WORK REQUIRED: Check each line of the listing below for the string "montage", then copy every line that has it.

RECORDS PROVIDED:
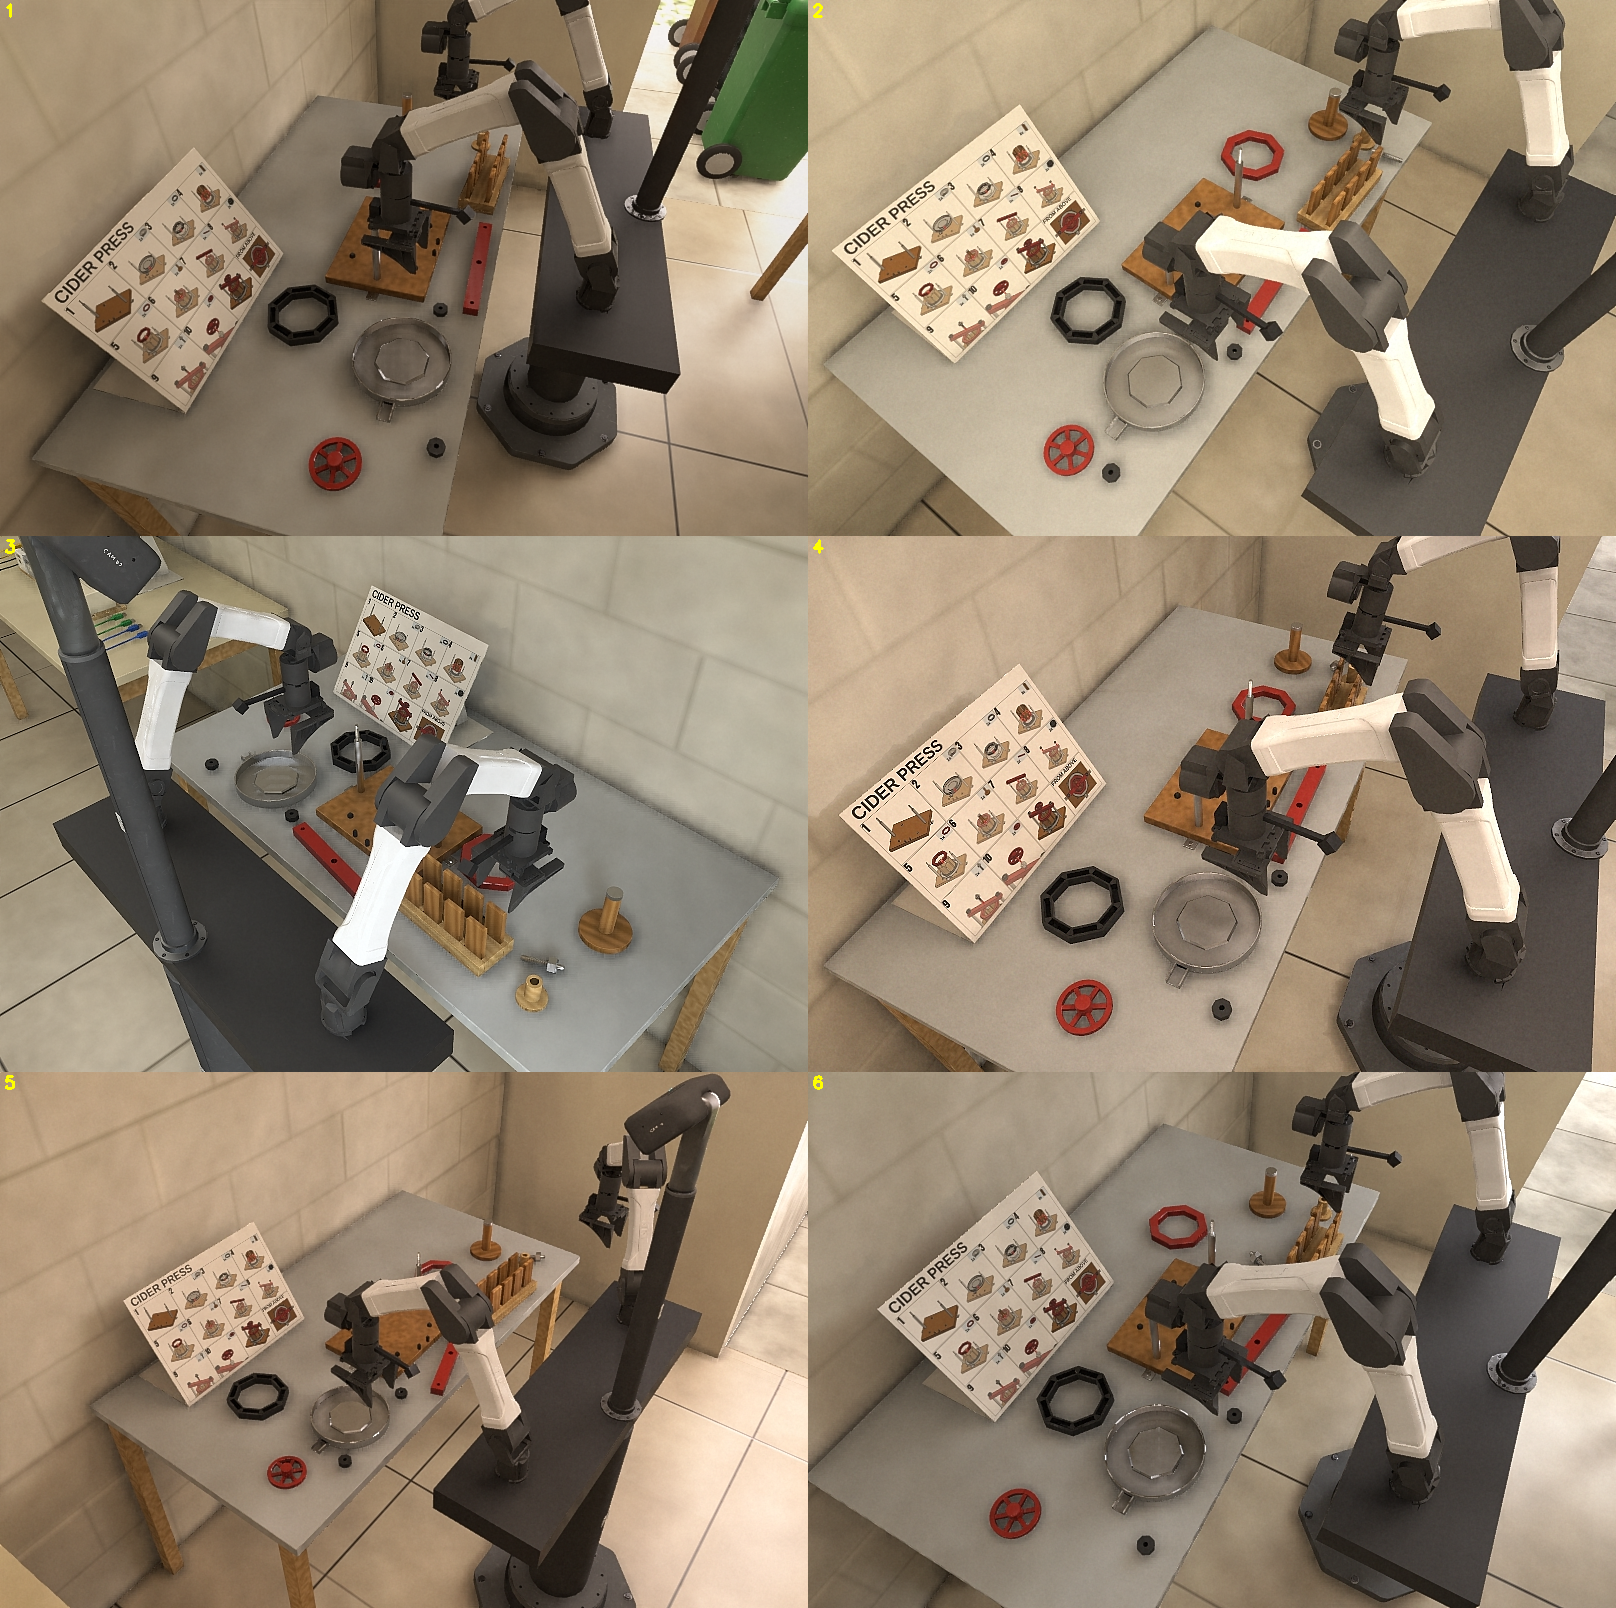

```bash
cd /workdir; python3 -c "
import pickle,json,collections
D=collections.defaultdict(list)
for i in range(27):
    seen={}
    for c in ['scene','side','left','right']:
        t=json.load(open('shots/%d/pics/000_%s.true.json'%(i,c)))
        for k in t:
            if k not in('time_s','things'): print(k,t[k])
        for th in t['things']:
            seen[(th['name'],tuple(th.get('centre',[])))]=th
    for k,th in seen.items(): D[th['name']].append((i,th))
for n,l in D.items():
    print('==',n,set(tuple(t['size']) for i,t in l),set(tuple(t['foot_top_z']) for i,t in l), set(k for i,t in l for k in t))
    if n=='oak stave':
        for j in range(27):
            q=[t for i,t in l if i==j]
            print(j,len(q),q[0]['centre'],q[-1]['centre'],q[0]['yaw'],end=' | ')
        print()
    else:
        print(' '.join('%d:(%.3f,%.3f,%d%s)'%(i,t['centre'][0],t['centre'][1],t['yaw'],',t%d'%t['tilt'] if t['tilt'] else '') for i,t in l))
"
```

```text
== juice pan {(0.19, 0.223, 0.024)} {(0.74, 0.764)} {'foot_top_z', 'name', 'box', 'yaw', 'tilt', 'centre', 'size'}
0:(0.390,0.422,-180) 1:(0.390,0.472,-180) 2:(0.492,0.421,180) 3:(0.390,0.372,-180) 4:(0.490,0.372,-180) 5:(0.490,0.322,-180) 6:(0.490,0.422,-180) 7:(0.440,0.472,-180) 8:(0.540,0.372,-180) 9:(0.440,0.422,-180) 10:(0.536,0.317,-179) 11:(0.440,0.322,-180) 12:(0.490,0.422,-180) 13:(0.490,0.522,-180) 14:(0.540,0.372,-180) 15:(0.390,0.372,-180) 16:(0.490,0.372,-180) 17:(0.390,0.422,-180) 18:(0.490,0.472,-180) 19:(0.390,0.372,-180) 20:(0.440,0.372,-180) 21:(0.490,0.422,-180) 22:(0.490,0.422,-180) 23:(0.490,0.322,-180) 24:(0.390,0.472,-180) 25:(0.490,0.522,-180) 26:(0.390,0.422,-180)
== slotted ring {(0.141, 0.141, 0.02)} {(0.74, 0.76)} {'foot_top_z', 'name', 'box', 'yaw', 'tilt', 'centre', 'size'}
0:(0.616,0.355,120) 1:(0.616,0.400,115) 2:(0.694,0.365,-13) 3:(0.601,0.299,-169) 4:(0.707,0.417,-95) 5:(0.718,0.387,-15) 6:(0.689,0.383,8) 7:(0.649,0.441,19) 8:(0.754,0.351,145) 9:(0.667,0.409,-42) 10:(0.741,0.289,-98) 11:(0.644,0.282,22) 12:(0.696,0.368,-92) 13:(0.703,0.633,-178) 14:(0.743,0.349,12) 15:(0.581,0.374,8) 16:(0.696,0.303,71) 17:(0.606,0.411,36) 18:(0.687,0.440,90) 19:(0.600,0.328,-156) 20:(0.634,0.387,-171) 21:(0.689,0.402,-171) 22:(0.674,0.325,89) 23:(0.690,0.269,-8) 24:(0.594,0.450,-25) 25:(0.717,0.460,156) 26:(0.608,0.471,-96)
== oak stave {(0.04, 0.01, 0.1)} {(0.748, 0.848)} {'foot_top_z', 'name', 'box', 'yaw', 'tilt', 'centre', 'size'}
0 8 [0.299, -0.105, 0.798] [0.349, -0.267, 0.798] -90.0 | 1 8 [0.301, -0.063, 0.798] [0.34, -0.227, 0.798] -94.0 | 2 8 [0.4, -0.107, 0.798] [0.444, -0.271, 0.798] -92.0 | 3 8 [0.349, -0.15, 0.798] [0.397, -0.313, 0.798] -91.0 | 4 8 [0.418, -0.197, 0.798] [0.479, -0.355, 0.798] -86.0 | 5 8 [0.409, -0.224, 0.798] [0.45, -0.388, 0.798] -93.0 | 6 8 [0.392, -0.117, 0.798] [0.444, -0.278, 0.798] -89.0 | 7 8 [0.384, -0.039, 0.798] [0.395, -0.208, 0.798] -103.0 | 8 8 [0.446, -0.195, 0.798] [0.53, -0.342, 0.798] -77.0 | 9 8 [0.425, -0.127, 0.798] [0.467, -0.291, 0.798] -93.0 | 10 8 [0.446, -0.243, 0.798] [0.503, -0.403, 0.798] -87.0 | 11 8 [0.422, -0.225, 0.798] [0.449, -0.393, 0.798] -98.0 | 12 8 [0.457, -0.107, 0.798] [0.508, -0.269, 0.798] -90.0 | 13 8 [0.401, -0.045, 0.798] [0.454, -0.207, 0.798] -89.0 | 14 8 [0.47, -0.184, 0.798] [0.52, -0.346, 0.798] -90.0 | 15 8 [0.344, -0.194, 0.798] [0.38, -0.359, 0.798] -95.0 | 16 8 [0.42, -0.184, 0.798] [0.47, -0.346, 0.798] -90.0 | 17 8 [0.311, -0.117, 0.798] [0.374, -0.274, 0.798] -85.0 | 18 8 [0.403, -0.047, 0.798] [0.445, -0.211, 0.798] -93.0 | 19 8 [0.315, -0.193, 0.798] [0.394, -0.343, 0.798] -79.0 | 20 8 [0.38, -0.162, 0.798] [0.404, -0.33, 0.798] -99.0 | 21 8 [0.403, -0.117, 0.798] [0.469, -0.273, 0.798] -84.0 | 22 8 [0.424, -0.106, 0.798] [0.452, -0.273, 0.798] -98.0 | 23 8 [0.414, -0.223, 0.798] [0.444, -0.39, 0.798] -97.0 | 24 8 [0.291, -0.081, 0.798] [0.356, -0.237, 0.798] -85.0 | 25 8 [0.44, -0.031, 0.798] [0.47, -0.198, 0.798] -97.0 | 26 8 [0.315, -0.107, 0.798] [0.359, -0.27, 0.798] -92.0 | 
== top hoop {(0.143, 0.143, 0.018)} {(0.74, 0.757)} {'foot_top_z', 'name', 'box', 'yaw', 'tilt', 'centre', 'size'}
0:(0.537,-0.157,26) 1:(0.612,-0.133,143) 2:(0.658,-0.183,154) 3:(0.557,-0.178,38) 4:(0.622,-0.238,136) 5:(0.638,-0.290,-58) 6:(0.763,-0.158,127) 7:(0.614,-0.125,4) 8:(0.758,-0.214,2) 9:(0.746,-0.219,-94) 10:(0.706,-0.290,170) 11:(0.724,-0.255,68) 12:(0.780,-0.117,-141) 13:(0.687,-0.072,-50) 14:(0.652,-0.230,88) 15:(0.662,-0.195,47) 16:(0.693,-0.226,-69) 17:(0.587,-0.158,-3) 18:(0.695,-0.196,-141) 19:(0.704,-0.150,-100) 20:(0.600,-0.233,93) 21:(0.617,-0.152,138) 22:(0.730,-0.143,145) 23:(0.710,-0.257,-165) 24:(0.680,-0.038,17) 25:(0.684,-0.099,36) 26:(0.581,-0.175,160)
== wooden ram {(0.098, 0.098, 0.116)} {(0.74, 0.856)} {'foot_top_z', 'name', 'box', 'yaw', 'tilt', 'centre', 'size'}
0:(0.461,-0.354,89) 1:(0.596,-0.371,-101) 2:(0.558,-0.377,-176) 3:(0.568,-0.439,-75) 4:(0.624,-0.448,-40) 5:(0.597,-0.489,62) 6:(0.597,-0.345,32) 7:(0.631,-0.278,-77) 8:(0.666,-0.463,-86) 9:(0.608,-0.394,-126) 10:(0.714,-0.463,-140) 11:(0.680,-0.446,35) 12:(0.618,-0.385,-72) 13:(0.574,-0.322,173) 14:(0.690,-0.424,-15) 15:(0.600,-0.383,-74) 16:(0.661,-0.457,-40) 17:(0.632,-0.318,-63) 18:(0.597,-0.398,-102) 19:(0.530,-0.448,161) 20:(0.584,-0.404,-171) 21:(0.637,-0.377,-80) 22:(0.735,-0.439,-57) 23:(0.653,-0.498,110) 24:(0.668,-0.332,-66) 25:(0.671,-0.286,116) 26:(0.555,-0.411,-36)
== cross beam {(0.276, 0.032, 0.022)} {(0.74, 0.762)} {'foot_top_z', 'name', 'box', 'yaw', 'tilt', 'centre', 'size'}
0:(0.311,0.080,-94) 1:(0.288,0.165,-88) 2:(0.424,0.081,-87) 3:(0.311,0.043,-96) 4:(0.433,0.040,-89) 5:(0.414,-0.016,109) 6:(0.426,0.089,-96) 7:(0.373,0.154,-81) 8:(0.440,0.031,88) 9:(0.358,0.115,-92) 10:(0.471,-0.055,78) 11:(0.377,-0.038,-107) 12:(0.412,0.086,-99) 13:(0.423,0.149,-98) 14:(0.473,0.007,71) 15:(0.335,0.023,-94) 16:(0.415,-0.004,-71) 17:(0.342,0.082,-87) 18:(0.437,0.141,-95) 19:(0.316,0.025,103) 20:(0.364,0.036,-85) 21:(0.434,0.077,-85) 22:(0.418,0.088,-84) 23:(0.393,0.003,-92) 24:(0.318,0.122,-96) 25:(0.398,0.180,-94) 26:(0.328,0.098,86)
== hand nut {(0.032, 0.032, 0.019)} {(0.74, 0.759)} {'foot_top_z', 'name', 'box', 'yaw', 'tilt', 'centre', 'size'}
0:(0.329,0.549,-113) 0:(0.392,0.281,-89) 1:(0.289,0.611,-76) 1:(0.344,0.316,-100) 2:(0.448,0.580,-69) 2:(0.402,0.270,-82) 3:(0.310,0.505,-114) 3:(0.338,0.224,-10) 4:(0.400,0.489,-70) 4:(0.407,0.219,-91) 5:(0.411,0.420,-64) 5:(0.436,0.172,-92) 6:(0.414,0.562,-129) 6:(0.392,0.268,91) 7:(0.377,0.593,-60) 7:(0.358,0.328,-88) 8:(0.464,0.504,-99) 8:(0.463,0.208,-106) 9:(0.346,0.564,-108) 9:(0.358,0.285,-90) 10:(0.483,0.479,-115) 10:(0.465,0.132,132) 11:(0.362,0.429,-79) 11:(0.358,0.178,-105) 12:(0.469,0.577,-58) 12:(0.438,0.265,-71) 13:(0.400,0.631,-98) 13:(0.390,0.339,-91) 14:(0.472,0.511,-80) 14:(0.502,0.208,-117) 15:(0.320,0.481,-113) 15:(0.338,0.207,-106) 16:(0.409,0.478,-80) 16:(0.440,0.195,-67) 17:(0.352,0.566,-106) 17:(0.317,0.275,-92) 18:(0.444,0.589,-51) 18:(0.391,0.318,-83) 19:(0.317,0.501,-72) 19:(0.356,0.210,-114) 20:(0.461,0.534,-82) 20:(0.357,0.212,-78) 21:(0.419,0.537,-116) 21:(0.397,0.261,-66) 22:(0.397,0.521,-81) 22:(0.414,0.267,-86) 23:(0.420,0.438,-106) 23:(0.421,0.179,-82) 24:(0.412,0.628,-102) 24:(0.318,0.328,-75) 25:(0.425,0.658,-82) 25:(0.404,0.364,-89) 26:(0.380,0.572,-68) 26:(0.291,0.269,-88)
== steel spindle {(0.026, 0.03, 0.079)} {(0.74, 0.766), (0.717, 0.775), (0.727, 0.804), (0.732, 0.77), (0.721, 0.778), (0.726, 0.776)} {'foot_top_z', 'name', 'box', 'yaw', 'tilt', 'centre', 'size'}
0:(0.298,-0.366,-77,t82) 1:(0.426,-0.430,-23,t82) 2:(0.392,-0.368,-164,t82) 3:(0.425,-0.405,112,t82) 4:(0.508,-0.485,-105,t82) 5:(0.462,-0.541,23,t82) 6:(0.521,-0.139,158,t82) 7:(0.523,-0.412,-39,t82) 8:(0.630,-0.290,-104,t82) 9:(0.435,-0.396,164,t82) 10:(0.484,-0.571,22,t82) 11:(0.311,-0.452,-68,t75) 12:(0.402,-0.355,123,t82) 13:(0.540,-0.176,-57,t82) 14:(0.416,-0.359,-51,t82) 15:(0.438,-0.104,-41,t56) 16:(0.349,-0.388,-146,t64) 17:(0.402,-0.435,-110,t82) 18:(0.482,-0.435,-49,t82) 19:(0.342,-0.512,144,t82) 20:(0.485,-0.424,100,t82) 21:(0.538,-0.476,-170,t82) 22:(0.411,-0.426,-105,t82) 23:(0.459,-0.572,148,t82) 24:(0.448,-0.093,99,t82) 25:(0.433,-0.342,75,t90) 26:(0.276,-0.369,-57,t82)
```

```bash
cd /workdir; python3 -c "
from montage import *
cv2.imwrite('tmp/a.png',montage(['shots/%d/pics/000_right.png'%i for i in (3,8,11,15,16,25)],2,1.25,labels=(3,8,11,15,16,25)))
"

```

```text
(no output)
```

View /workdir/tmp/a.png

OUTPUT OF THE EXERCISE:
from montage import *
cv2.imwrite('tmp/a.png',montage(['shots/%d/pics/000_right.png'%i for i in (3,8,11,15,16,25)],2,1.25,labels=(3,8,11,15,16,25)))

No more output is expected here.